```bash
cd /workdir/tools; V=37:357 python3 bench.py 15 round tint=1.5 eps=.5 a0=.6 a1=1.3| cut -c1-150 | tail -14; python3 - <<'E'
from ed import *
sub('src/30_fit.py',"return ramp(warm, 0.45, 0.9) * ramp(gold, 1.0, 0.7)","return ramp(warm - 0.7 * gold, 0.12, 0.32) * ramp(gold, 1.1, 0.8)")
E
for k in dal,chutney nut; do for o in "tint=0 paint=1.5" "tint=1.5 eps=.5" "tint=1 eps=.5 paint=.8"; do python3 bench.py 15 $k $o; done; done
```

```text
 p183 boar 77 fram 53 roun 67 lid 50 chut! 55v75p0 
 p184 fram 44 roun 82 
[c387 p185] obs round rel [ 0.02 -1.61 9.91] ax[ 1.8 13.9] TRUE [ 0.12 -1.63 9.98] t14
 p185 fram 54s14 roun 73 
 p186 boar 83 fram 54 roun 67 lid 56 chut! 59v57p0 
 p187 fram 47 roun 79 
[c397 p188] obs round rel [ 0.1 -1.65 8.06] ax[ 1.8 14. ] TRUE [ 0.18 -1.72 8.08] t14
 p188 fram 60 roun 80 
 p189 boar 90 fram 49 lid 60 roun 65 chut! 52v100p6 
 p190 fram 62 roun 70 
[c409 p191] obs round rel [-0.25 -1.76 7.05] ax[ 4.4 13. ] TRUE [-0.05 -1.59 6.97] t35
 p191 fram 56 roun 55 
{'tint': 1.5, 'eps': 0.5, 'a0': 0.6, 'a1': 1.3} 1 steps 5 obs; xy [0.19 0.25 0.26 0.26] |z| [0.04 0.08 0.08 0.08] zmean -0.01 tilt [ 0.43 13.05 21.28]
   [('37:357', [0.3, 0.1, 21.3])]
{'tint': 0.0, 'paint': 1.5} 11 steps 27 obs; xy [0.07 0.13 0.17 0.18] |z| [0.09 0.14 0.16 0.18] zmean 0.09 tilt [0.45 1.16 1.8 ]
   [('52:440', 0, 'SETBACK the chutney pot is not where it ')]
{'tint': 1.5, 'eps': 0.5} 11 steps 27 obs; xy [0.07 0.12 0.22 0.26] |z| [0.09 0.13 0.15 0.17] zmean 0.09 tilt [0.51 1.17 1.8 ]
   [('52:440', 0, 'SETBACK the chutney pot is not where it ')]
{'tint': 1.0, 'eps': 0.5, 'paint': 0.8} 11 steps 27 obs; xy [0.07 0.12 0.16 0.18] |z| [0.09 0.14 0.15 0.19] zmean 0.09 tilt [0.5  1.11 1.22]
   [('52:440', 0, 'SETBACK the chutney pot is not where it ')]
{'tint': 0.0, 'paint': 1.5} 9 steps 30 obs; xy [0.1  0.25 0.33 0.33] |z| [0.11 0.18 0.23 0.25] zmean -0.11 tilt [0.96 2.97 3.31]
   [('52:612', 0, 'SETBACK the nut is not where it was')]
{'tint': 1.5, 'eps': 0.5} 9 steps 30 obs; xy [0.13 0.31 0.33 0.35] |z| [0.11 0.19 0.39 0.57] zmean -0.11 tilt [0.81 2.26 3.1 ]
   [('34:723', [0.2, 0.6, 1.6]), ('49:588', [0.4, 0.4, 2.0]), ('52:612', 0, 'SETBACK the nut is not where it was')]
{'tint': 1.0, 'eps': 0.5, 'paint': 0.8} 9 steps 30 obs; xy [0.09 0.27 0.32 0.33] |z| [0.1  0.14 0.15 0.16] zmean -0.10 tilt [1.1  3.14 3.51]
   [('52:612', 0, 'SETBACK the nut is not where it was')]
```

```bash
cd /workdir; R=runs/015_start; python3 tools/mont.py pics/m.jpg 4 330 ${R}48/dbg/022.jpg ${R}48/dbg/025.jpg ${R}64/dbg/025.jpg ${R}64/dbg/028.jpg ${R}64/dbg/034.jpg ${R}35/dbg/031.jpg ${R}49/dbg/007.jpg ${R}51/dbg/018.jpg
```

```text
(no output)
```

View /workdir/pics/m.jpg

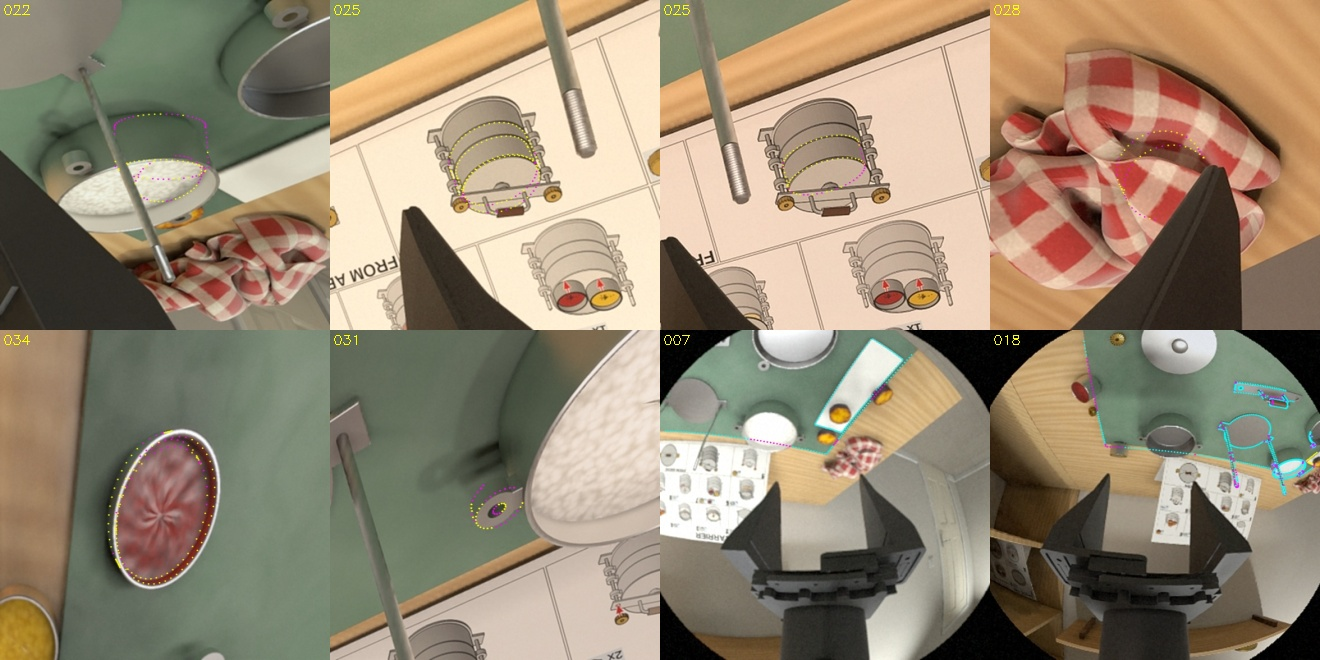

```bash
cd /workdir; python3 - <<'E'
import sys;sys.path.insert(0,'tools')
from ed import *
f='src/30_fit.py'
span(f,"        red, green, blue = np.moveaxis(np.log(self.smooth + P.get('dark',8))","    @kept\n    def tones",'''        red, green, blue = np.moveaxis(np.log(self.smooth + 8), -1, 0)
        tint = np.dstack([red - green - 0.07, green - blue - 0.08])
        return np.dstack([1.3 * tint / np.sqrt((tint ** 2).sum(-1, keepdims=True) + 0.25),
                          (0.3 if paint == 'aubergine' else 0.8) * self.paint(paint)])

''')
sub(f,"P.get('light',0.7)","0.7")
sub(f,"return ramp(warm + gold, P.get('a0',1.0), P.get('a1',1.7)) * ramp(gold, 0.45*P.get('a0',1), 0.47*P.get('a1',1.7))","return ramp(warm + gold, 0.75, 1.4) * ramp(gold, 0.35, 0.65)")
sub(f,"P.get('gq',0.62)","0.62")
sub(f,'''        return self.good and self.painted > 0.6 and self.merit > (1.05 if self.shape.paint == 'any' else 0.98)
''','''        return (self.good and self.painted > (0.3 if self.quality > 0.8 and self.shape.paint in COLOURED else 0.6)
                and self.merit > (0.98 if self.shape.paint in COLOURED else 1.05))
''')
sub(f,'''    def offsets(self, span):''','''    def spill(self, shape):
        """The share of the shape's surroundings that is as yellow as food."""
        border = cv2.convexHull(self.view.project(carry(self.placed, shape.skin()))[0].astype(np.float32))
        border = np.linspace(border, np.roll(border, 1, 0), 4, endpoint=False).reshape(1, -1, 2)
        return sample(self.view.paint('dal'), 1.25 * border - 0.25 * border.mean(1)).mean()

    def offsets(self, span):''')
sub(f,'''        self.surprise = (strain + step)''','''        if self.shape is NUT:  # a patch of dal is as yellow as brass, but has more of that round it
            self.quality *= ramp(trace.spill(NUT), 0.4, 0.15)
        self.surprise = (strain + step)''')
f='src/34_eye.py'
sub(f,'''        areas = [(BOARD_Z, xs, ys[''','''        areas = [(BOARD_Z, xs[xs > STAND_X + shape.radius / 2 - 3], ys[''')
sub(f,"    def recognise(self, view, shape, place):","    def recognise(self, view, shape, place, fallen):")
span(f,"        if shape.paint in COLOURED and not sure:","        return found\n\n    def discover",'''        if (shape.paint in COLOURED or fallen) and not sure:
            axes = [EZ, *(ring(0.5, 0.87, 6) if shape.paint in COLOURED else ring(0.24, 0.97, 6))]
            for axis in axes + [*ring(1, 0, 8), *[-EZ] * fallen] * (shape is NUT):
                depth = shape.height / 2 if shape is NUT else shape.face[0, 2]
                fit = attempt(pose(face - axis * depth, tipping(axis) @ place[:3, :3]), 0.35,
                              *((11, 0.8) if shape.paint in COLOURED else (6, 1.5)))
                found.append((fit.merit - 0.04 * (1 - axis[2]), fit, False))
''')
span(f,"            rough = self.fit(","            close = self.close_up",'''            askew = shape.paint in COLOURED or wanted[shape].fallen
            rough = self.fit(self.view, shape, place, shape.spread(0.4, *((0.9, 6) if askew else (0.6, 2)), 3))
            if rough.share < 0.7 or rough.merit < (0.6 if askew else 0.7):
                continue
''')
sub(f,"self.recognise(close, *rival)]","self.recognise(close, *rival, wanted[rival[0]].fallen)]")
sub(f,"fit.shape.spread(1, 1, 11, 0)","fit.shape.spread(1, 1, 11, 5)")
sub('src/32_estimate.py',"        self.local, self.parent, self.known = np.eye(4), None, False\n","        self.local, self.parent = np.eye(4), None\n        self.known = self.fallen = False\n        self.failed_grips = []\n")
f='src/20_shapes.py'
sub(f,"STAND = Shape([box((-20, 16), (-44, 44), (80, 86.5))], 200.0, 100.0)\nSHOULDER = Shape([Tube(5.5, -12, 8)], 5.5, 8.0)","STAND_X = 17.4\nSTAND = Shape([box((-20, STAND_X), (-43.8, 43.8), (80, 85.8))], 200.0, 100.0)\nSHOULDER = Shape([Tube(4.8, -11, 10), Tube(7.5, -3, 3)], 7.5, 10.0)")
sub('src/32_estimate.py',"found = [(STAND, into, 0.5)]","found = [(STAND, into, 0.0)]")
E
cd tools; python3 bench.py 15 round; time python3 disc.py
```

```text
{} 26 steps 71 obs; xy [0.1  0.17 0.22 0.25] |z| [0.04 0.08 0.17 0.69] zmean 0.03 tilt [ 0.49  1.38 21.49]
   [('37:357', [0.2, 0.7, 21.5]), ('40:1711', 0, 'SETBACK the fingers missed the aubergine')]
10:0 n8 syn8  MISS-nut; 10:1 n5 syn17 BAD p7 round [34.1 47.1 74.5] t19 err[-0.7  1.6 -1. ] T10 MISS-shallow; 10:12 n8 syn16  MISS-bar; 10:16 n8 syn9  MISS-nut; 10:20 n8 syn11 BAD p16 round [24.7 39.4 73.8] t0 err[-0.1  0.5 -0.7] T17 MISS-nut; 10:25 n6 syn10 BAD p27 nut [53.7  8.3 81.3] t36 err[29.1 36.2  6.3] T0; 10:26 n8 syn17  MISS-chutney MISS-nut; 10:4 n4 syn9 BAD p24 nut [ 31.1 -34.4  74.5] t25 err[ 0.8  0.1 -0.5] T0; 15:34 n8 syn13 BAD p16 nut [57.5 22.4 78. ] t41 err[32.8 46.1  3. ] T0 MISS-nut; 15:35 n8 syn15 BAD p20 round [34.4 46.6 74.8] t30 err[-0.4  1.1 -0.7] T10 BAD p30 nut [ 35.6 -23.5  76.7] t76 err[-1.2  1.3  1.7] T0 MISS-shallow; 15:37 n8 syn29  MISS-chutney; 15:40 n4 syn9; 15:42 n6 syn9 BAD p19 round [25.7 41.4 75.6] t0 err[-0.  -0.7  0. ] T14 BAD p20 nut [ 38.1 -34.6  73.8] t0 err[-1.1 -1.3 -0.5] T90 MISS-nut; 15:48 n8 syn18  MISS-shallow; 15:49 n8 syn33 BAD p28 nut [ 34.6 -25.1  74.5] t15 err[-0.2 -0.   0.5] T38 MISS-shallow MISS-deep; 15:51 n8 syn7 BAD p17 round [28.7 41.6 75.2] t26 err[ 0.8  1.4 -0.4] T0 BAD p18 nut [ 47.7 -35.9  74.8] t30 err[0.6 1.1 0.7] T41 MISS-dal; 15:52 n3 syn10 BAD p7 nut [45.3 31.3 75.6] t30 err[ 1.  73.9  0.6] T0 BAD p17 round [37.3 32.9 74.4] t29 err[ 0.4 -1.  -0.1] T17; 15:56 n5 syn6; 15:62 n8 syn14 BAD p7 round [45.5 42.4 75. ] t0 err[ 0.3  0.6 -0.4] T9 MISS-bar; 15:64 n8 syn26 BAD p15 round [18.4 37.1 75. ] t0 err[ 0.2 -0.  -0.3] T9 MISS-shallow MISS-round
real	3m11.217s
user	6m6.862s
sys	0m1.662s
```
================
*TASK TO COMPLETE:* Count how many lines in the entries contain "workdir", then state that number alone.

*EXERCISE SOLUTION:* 4